Time for new sales
by Yuri Vishnevetsky
IMF Analytical department has revised its estimations of the US economy growth rate, lowering it from 3.6% to 3.1% for 2015 and from 3.3% to 3.1% for 2016. Strictly speaking, even the reduced numbers seem quite exaggerated, given the speed the destructive processes are gaining momentum with.
The producer price index increased by 0.2% in March, disregarding the seasonal adjustment, but there is clearly not enough positive in order to be able to speak about the prices stabilization yet. We would like to remind you that the decline in February was 0.5%, in January - 0.8%, while the general trend for the past 12 months is obviously directed downwards:
Some activization is observed in retail sales as well, where growth in March amounted to 0.9%, which is below analysts' expectations of 1.1%, but it should be taken into account that the two previous months have shown a decrease.
Today, Germany and France will present reports on consumer prices in March, at 9:00 and 9.45 GMT+3 respectively. Forecasts are neutral, changes compared to February are not expected, which by itself is a positive sign for the euro, and the release of the data not worse than forecast can support the single currency.
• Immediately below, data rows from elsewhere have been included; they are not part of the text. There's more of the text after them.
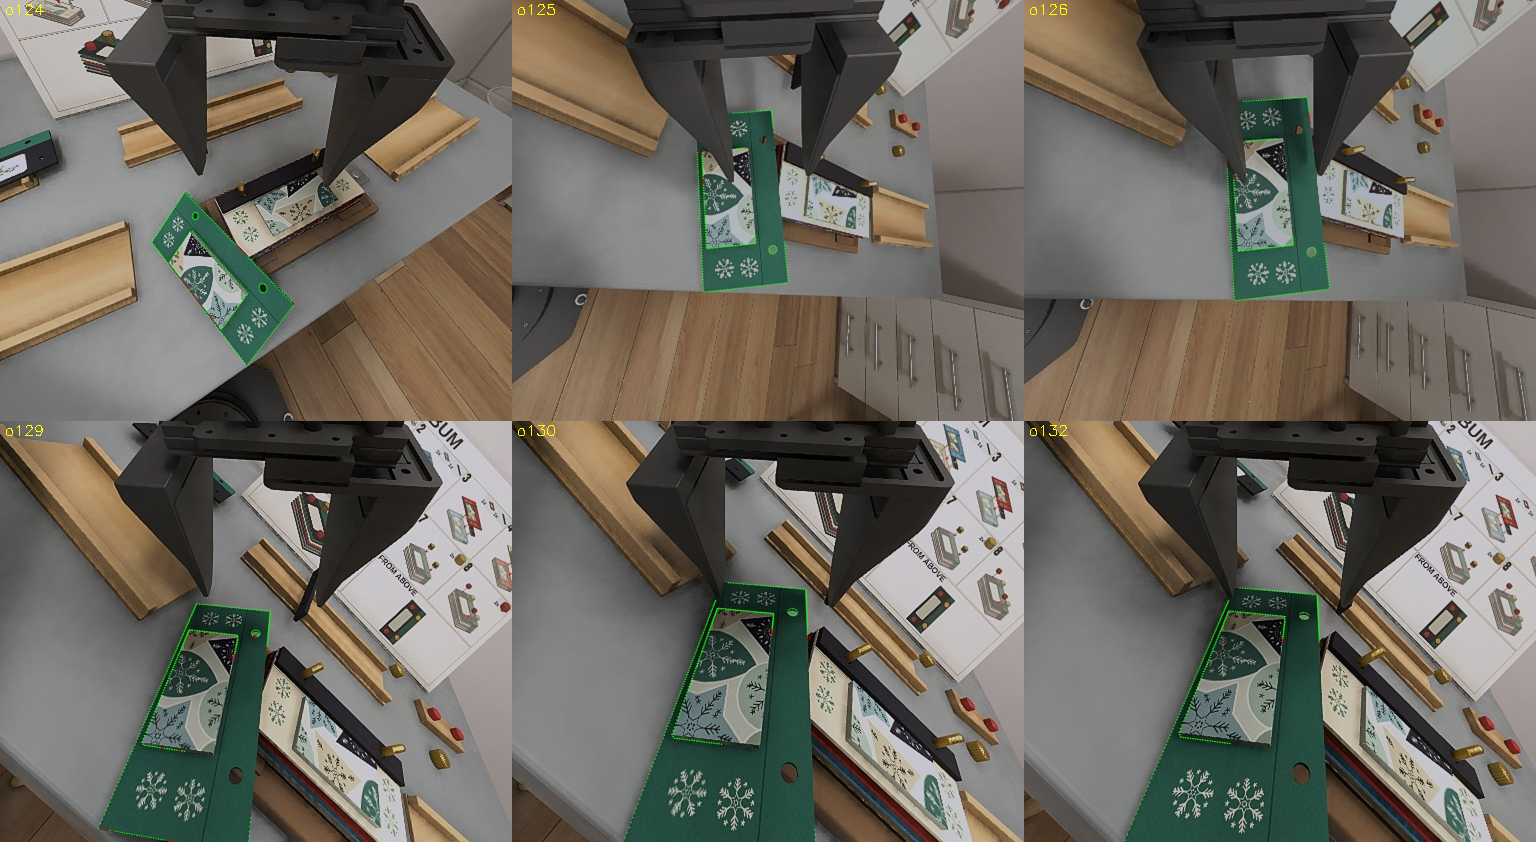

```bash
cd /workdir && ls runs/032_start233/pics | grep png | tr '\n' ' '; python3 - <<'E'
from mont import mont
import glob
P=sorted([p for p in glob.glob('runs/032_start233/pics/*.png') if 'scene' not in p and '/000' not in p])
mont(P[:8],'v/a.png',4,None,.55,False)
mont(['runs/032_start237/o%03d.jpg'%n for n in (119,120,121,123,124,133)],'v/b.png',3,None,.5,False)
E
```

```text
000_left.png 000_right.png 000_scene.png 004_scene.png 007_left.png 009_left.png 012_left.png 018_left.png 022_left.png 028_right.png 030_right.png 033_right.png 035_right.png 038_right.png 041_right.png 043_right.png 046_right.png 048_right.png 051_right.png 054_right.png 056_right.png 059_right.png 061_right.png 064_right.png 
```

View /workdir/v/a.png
ECB will have another meeting today. Changes in the monetary policy are not to be expected: the interest rate is at the minimum level of 0.05%, the incentive program was launched just over a month ago, consequently, the major attention of the market will be focused on the ECB President Mario Draghi press conference who will have to answer a number of awkward questions.
An extensive incentive program should have a positive effect at an early stage already, because otherwise the capital flight from the eurozone might accelerate. Issue and repurchase of government securities exert significant pressure on the debt sector, when the treasury bonds yields are reduced, and already more than a half of all bonds have a negative yield. If the trend continues, it will be extremely difficult to keep the capital within the eurozone, and in this case, we can forget about the positive effect of the incentive program for a very long time.
EURUSD rate, following a more complicated path than I forecasted last time, is still going down, while the emotional growth on the weak data on US retail sales has been used for sales, as expected. The most likely scenario is another testing of the 1.0554/57 support , followed by a movement to 1.0435.